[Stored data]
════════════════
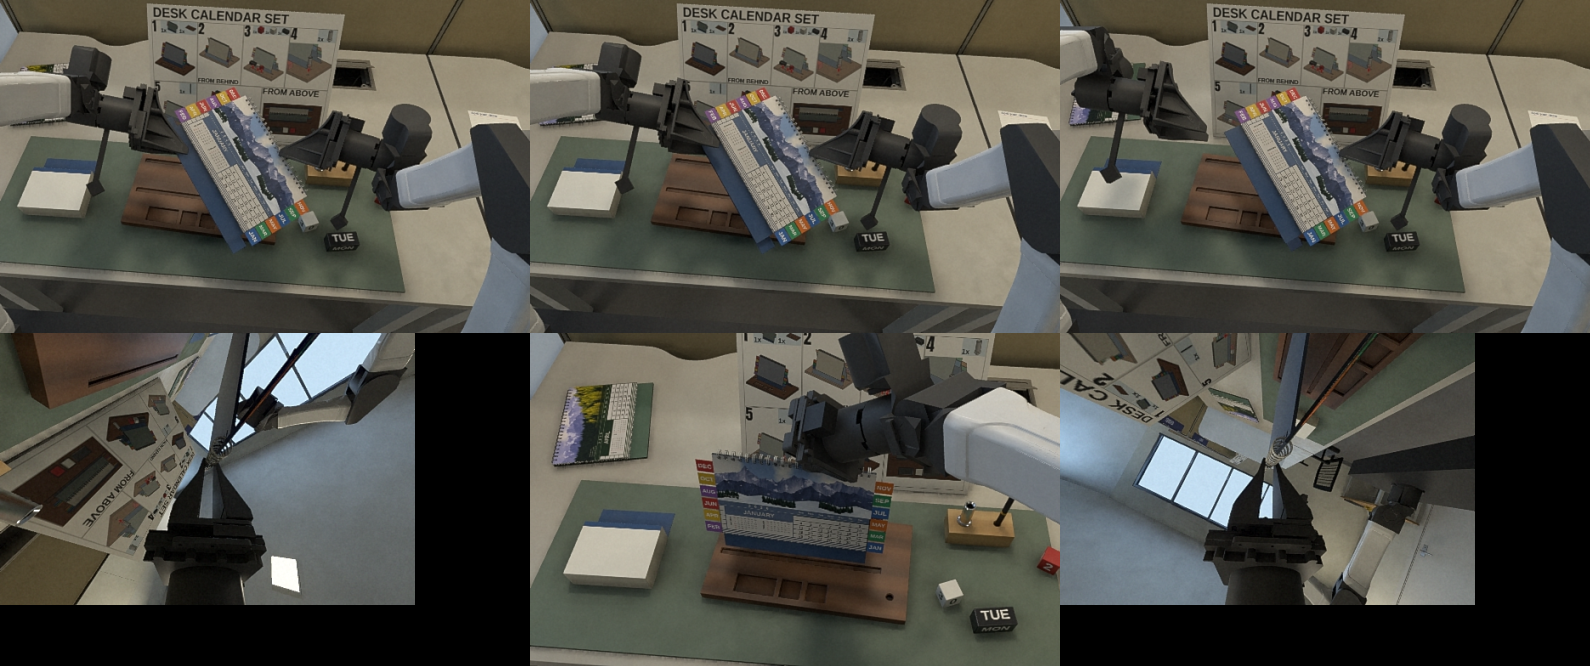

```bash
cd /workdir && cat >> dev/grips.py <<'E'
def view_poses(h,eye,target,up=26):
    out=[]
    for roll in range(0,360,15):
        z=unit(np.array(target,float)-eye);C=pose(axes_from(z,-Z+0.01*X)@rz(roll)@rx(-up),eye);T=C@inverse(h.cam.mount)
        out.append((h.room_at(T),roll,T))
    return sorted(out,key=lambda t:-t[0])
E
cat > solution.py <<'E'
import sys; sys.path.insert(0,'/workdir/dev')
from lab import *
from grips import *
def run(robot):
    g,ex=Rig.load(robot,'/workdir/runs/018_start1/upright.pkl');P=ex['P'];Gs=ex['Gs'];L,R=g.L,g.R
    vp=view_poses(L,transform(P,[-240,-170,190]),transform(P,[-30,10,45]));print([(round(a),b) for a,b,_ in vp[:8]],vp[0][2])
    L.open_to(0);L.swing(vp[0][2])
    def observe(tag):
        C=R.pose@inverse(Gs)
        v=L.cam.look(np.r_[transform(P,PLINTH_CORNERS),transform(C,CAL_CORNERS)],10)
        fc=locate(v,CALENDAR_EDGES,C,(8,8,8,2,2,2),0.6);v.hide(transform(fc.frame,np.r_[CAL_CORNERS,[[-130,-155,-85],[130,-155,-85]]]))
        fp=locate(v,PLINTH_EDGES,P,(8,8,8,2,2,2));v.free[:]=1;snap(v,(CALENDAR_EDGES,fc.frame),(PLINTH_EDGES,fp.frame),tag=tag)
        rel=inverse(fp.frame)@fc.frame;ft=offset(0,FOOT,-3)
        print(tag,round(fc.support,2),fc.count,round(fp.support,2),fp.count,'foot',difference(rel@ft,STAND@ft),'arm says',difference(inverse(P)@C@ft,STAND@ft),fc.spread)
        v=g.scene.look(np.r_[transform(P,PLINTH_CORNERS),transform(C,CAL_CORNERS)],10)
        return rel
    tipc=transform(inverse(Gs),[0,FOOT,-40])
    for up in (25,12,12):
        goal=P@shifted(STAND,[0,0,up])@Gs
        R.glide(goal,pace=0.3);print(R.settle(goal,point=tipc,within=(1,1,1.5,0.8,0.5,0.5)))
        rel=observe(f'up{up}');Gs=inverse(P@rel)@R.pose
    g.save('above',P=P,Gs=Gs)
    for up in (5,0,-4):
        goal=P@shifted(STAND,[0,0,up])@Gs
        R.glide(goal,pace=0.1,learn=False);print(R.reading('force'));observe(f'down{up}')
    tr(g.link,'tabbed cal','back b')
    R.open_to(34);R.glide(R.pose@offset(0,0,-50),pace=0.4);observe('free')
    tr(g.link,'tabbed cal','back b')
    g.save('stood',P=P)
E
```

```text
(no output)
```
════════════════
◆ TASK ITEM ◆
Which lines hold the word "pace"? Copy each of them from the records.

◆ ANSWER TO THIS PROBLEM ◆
        R.glide(goal,pace=0.3);print(R.settle(goal,point=tipc,within=(1,1,1.5,0.8,0.5,0.5)))
        R.glide(goal,pace=0.1,learn=False);print(R.reading('force'));observe(f'down{up}')
    R.open_to(34);R.glide(R.pose@offset(0,0,-50),pace=0.4);observe('free')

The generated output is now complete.